Welcome to Shift Happens the art, science, and chaos of modern marketing. Each episode unpacks the forces reshaping marketing from AI and data to privacy, creative and performance, and asks experts how they transform disruption into advantage.
Nasser:
In every sport, in every category, in every industry. There’s a LeBron, right? There’s the guy that everybody associates with that sport. And we have the LeBron of location optimization here with us today – Kyle Harris, is our director of local optimization. He helps multi-location brands stay visible where it matters most when customers search nearby. He’s been analyzing how AI is influencing local discovery and which changes are real versus which are just noise. Welcome to the show, Kyle.
Kyle:
Thank you very much. And I also like to consider myself the Michael Jordan of local search, not LeBron.
Nasser:
And what would you say is the difference?
Kyle:
Well, Jordan’s number one and LeBron’s number two.
Nasser:
Yeah, but it’s a different era. You got to think of it that way. It’s a different era. And actually LeBron has far more… listen I’m not going to have this debate with you right now because the fact is I’m trying to make you sound even better than you’re saying that you are.
Kyle:
Fair enough. I’ll take a compliment when I get one.
Nasser:
There you go. So, Kyle, you know, one of the thoughts that’s been bouncing around is that, like, with all the hype about AI changing search, do we still need to invest in listings and reviews and local optimization for physical locations? And that’s what we’re going to be exploring in today’s episode, Local Search, In the age of AI. Smarter strategies for brick and mortar brands. And you know, there’s been a lot of noise about AI. And some executives are asking if you should optimize for ChatGPT or rethink your entire local strategy. From your perspective, what’s the reality of what clients and users are actually experiencing right now?
Kyle:
Yeah. So in local, I think we are a little bit lucky in that you don’t have this massively complicated decision tree of I can only do, you know, one thing or a couple of things, right?I kind of have to choose which baskets to put my eggs in. In local, we are decently lucky at this point where foundationally, the things that you’ve been doing in local are going to be and are right now powering these AI experiences. So investing in listings is something I would have told you to do five years ago, and it remains critically important today. Investing in reviews and ratings and making sure that, you know, the sentiment related to your brand is, you know, on point again, five years ago is something I’m pushing.
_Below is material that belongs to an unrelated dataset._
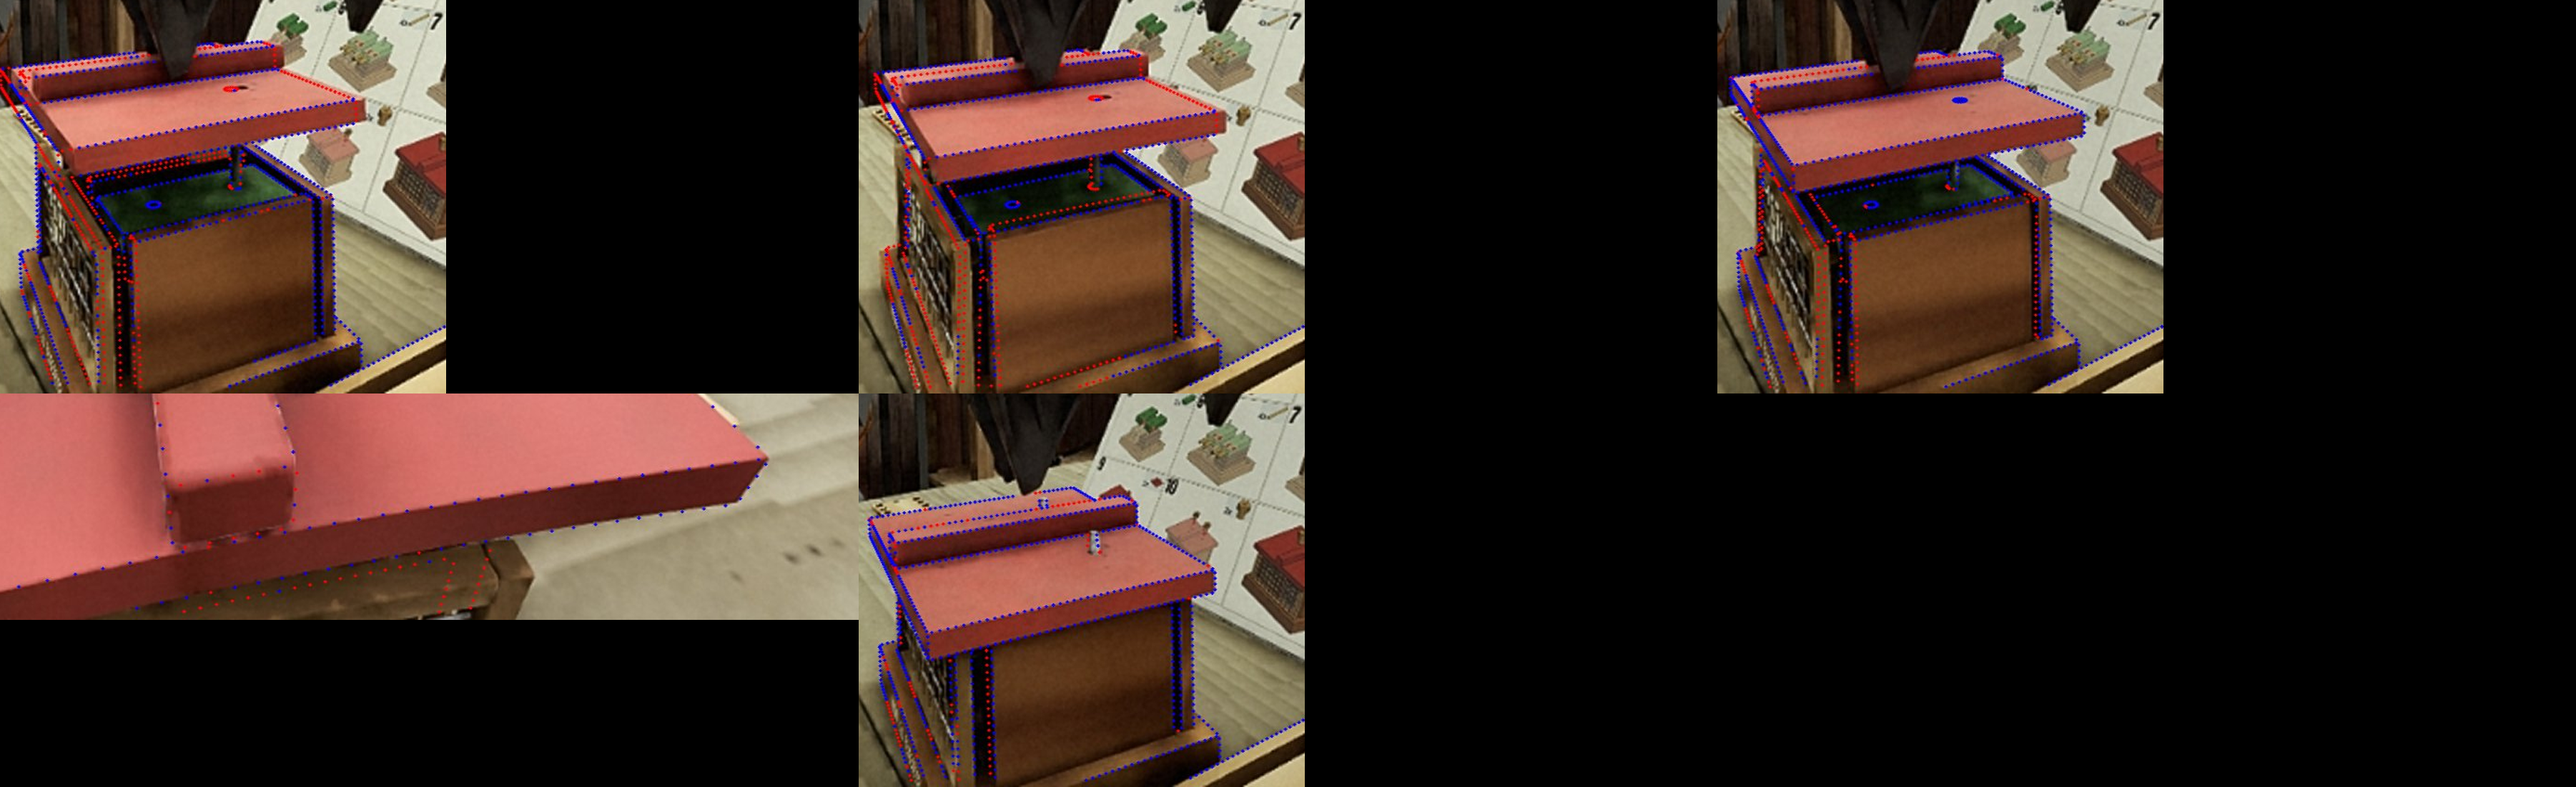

I am tripling down on it. I think it’s more important than ever. But in terms of net new tactics, of what I have to do to get in and break into all of these things, we’re talking about it, you know, 2 to 4 degree pivot and or expansion, not necessarily brand new practices, brand new teams, brand new disciplines. We are really lucky in that the foundation in what you’re doing to be successful in AI is very similar to what most successful multi-location location brands should have really been doing for the last couple of years, for sure.
Nasser:
So where are you starting to see, AI actually have an impact on local discovery?
Kyle:
Yeah, so this is really interesting. Depending upon your category, we’re seeing this impact kind of play out a little bit differently.But AI is essentially the world’s greatest recommendation machine. And if getting a recommendation about where to essentially get a service done and or where to, you know, buy a product or what product actually, you know, fits your needs the most, we’re seeing a lot of that discovery actually happen on these AI platforms. Whether it be AI mode or through an AI overview or directly in these LLMs, we are seeing that there is a decent amount of traffic that is happening directly there, going through that flow to get a recommendation.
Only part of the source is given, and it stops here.